It is often said that former Princeton president Jonathan Edwards, the man credited with setting fire to the tinderbox that became the First Great Awakening, was a fiery preacher. His message was certainly incendiary, but by modern standards he was nothing of the sort.
According to minister Victor Shepherd, Edwards may have “thundered like a cataract into which there poured the streams of fathomless spirituality,” but he did so quietly and in a monotone voice. Edwards’ most famous sermon, “Sinners in the Hands of an Angry God,” was read by the New England divine “word-for-word, hunched over the lectern, rarely lifting his head to look at the congregation.” Martyn Lloyd Jones rightly judged that “no man was further removed from the violence of a ranting traveling evangelist than Jonathan Edwards.”
If I read him correctly, there was a theological method to Edwards’ madness. He believed he was expounding God’s very Word, which needed no enthusiasm on his part in order to accomplish its purpose. Such distractions might even work at cross-purposes with what the Holy Spirit was trying to accomplish.
In this post-theological era, the one issue that can turn the most harmonious American church into a chest-thumping, hair-pulling, mud-wrestling wreck is worship. Whether or not to use an electric guitar seems, to me, a trifling matter. But let someone bring an ax on stage in any middle-aged congregation, and then set back and watch the generational fallout. Seniors are often pitted against (relative) youth in a nasty fight that they know they will eventually lose through attrition. The younger group, for its part, has to choose between compromise and evolution or outright rebellion and schism. My preferences are (slightly) more modern, but, while that older order may have been too formulaic, it at least avoided giving the “worship leader” the prominence that he (or, often, she) enjoys today.
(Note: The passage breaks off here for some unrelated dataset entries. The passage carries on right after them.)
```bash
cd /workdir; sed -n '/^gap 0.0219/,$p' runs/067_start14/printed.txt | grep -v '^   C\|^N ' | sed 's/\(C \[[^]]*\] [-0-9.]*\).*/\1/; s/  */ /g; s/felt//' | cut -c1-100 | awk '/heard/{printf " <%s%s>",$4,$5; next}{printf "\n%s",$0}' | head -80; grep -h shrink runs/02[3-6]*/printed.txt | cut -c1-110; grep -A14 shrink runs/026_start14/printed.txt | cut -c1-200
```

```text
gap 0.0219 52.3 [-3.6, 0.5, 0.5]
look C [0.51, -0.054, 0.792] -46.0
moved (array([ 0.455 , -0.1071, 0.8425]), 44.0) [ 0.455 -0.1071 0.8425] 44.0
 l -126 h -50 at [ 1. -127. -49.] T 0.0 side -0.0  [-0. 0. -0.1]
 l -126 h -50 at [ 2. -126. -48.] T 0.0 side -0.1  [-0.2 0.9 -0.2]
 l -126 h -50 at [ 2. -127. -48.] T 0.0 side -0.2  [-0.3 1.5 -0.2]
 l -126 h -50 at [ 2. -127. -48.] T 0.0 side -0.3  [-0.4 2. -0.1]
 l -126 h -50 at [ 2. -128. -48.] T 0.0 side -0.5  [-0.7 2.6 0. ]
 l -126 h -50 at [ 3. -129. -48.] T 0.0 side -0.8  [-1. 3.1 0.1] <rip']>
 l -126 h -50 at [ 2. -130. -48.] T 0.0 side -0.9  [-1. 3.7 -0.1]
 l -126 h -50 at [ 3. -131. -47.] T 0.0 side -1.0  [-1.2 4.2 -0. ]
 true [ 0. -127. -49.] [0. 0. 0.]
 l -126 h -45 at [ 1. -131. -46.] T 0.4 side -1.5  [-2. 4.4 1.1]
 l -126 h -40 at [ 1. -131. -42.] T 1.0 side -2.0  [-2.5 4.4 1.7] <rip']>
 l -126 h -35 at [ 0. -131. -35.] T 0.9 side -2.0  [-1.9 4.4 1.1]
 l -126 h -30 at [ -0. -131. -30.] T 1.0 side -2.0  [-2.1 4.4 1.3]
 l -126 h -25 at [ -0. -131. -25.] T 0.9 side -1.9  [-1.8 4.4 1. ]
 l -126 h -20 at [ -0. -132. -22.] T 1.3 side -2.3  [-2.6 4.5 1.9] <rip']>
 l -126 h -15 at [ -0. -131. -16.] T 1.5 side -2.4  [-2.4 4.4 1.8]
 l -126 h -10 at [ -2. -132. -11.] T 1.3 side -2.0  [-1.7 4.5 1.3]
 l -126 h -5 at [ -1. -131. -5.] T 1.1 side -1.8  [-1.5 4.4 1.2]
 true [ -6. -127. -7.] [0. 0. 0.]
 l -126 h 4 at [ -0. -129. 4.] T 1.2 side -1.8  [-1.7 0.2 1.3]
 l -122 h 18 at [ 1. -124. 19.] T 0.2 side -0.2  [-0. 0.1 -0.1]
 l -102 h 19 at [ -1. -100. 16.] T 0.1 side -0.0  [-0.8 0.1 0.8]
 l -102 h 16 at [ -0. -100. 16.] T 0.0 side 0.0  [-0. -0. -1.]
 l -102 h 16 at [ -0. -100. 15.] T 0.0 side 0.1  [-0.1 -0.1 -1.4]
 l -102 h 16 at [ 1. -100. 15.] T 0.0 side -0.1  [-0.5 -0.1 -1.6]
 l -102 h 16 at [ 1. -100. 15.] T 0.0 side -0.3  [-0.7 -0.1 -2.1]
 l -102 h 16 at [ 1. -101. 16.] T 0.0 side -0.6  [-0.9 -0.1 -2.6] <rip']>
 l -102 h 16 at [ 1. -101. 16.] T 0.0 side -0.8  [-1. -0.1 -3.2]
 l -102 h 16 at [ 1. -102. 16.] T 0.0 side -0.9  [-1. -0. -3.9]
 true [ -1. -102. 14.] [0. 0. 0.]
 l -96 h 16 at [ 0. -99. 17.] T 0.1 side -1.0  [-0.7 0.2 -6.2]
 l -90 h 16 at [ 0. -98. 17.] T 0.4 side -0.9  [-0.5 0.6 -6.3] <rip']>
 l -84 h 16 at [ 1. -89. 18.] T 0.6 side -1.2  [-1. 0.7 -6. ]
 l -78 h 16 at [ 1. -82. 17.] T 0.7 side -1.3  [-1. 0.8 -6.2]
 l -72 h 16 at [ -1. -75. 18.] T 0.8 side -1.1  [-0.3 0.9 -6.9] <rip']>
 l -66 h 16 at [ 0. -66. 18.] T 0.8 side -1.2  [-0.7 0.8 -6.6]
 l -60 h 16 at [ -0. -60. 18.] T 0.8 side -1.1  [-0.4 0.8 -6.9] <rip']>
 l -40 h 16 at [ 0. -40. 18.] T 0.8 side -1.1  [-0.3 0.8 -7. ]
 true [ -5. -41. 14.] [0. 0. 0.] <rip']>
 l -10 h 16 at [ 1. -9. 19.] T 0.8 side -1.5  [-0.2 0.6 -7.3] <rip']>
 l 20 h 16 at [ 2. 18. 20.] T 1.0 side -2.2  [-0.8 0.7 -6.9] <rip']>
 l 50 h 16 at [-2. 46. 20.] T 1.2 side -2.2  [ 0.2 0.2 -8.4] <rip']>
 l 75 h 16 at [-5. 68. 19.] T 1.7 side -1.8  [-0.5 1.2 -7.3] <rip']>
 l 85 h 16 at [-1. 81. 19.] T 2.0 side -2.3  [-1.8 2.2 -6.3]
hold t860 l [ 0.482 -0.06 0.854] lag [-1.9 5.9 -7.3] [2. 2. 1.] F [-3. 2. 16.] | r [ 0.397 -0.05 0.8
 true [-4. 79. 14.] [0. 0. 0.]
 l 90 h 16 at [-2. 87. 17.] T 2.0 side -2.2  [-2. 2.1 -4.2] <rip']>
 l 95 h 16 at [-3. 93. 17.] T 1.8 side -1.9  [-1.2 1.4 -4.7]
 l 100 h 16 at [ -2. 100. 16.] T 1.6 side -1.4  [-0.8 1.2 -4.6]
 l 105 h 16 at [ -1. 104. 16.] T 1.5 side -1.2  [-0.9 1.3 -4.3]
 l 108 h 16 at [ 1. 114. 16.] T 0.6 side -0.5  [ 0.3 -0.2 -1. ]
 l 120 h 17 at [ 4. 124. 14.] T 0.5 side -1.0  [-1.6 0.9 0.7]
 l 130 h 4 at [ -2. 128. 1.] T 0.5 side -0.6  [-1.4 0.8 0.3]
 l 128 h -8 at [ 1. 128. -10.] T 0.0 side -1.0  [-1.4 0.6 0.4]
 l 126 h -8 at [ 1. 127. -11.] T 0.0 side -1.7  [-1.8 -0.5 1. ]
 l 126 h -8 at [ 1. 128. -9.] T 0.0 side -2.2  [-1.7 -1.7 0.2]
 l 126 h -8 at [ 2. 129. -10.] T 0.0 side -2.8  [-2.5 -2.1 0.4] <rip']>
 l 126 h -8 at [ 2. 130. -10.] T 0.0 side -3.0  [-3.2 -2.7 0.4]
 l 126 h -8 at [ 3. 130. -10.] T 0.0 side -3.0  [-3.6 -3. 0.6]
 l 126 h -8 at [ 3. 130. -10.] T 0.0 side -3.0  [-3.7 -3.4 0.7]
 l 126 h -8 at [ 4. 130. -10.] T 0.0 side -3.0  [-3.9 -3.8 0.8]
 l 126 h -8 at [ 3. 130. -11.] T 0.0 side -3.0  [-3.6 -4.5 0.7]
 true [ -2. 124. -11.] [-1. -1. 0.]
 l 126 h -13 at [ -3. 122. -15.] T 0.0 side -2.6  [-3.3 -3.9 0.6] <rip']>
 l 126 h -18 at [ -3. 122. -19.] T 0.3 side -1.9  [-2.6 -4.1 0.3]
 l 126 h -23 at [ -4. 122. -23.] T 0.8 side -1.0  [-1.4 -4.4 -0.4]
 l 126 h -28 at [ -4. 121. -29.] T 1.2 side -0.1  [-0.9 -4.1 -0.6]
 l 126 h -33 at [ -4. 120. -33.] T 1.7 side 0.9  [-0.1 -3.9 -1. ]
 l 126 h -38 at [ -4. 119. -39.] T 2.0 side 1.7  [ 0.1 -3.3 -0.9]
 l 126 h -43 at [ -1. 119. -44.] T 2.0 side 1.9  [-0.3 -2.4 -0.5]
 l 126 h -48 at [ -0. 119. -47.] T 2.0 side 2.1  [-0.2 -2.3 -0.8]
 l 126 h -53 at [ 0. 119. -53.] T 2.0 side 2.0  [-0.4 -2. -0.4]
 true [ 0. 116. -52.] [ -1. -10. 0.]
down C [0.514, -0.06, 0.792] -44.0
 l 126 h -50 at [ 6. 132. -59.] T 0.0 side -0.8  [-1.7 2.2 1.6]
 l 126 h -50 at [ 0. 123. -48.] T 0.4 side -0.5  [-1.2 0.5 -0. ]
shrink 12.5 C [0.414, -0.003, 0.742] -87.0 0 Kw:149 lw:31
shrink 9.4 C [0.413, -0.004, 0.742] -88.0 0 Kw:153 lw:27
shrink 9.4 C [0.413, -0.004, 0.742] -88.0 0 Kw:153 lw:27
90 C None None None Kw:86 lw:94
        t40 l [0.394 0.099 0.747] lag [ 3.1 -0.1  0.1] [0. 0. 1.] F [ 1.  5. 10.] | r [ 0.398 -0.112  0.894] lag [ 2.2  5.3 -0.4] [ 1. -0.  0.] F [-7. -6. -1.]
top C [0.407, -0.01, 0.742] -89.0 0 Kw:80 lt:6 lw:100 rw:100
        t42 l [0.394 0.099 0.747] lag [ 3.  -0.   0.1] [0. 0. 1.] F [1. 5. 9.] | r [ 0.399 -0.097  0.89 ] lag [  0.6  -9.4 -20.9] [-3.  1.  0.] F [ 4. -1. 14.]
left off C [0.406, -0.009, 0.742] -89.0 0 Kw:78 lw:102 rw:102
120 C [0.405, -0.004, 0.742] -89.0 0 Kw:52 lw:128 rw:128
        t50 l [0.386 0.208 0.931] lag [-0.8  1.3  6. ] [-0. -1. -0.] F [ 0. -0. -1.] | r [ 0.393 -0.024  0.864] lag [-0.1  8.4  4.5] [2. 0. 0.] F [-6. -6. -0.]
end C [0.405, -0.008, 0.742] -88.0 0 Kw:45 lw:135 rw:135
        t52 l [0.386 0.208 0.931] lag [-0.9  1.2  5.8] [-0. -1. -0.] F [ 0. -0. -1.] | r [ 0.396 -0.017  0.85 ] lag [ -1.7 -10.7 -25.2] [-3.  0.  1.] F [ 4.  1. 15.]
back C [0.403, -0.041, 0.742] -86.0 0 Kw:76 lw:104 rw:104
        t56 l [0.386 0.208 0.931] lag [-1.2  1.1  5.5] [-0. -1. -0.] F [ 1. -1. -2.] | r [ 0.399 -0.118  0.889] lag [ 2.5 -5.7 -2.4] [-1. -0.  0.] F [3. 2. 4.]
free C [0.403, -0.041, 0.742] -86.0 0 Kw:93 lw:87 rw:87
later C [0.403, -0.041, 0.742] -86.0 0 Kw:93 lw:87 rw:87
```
Readers from a more liturgical setting might wish to know what a “worship leader” is. He is not analogous to the choir director, the organist, or even the music director of yesteryear. Rather, worship leaders today occupy a new, more expansive role in the life of the Church. To state simply that the worship leader is responsible for picking the music, lining up musicians and singers, and leading worship is a little bit like saying that Beethoven wrote some music or that cheerleaders make a valuable contribution to team spirit. Worship leaders don’t merely sing; they emote. They determine when the congregation should rise and fall, and they try their very best to attune themselves to any stirrings of the Spirit. And they talk—oh, how they talk.
In the many, many cases that I’ve observed, nearly unanimously, the worship leader talks entirely too much. However much he may have rehearsed, his performance comes off as spontaneous and unscripted—and, therefore, rambling. Often, what he has to say amounts to a free-form sermon: Live for God! Make a decision! Commit your life to Him! You, too, can change your life! Jesus loves you! No, really, He does! Exclaim! the good news of Jesus Christ!
To doubt these people’s motives would be to do them a disservice. Still, at some point, it becomes wrong not to say that there is a person employed by the church to preach the actual sermon called a “pastor,” and he is probably better equipped than the worship leader to bring the Word of God to the congregation.
I am not calling for a return to the staid formalism that Florence King describes in stories of her High Church childhood. The congregation was not to sing too-vigorous hymns, she says, because, “after all, someone might get carried away and fall into religious ecstasy, and you mustn’t do that sort of thing in church.” But it seems to me that the Spirit can be drowned out as easily as He can be ignored. Put another way, everybody remembers Edwards’ famous sermon, but nobody remembers what hymns they sang that Sunday.
To worship leaders, I say: Please, I beg you, don’t talk. Just sing.